Identify disproportionate requirements. If the turnover requirement is five times the contract value, or if the references requested are too specific, ask whether this is proportionate. Contracting authorities are obliged to set proportionate requirements and will often adjust them after a well-founded request.

Read other people's questions. The questions your competitors ask tell you something about how they interpret the specifications. Sometimes you can deduce from this which approach they are taking — and you can set yourself apart.

Pay attention to the timing. Ask your questions well before the deadline. If you ask questions at the last minute, you give the contracting authority little time to respond — and run the risk of the NvI being published too late.

5. Evaluate systematically — even when you lose

Most companies stop thinking about a tender as soon as they know the result. Won? Celebrate. Lost? Too bad, move on to the next one. That's a missed opportunity.

Always ask for feedback. In public procurement, you have the right to ask why you did not win. Contracting authorities are obliged to justify their decision. Make use of that right—it is free advice on how you can improve.

Build an evaluation database. For each tender, record: the contracting authority, the value, your score, the winning score, and the most important feedback points. After twenty tenders, you will start to see patterns: do you consistently score lower on the price component? Is your plan of action always too vague? Are you making mistakes in your market selection?

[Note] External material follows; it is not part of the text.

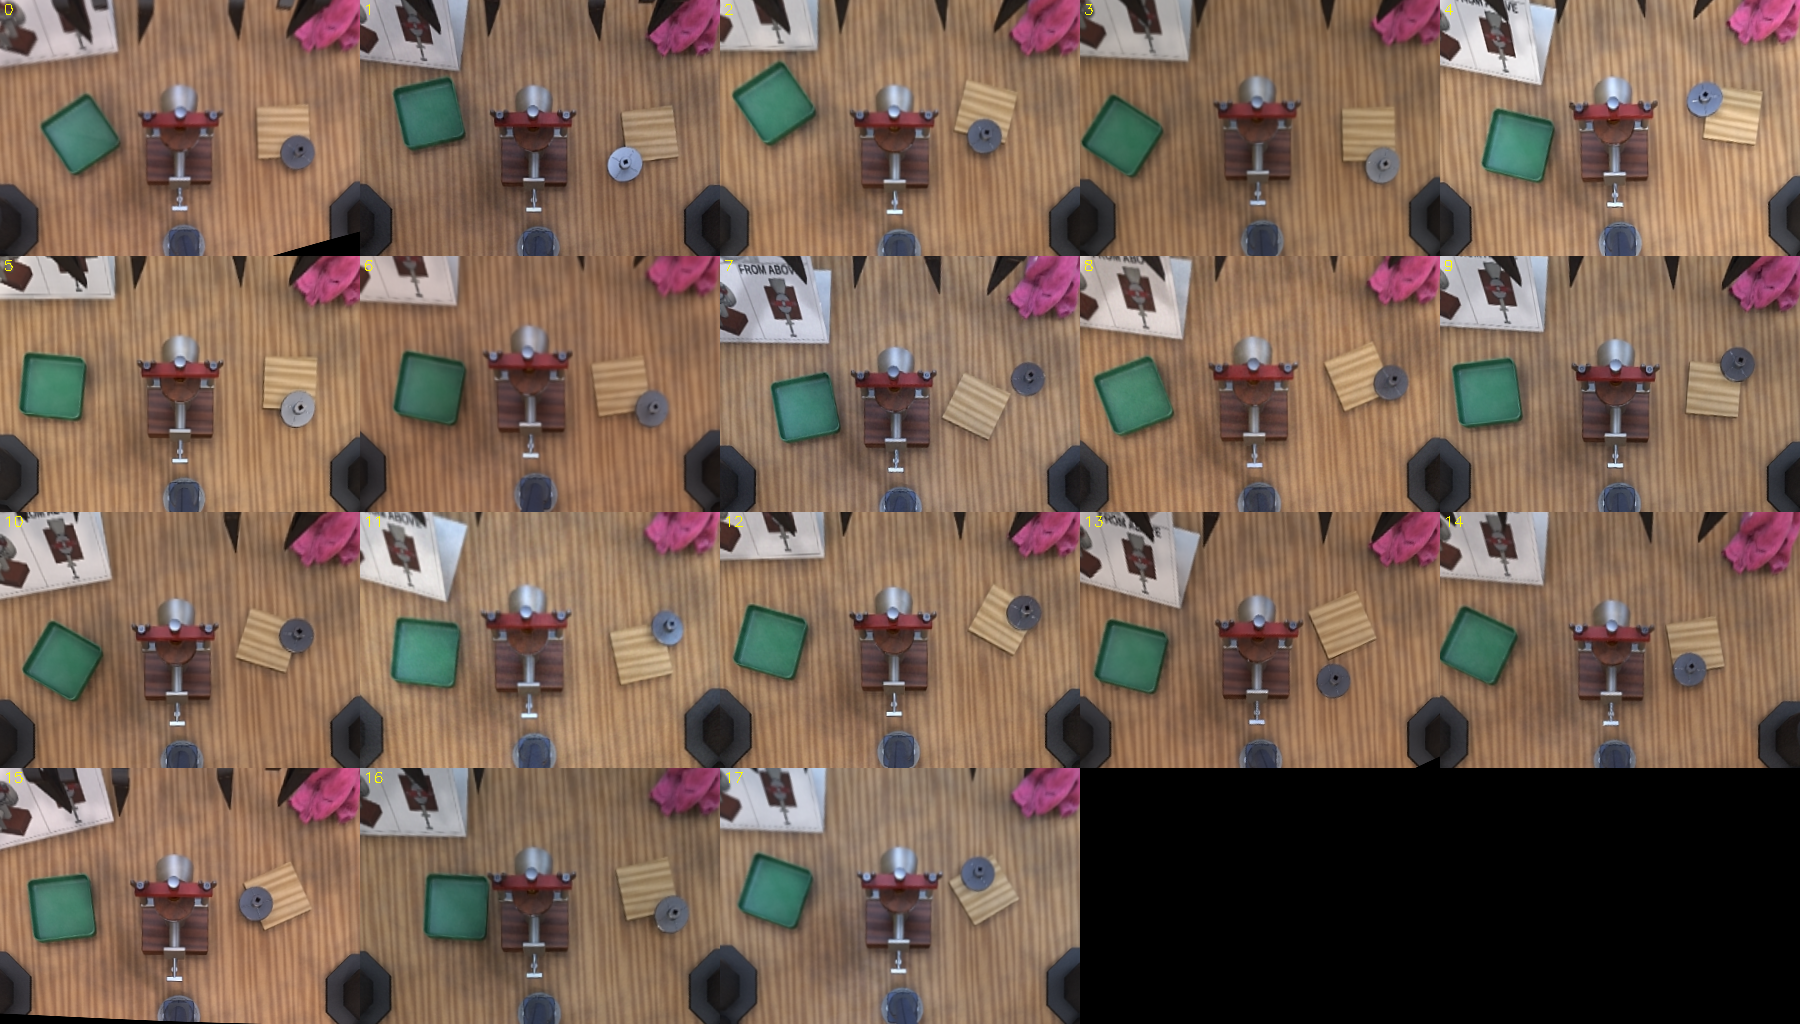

Calculate your actual hit rate per segment. Perhaps you win 40% of ICT assignments but only 10% of construction projects. These insights will guide your GO/NO-GO decision when the next opportunity arises.

Share learnings internally. If your tender team consists of several people, organize a short 30-minute evaluation after each important tender. What went well? What will we do differently next time? Document this so that knowledge is not lost.


Conclusion: discipline beats talent

The five tips above have one thing in common: they require discipline and a systematic approach. It is not the company with the best writers that wins the most tenders—it is the company that works most systematically.

Select more carefully, know your competition, write concisely, use the NvI strategically, and evaluate consistently. These are not spectacular insights, but they are the habits that make the difference between a hit rate of 15% and a hit rate of 40%.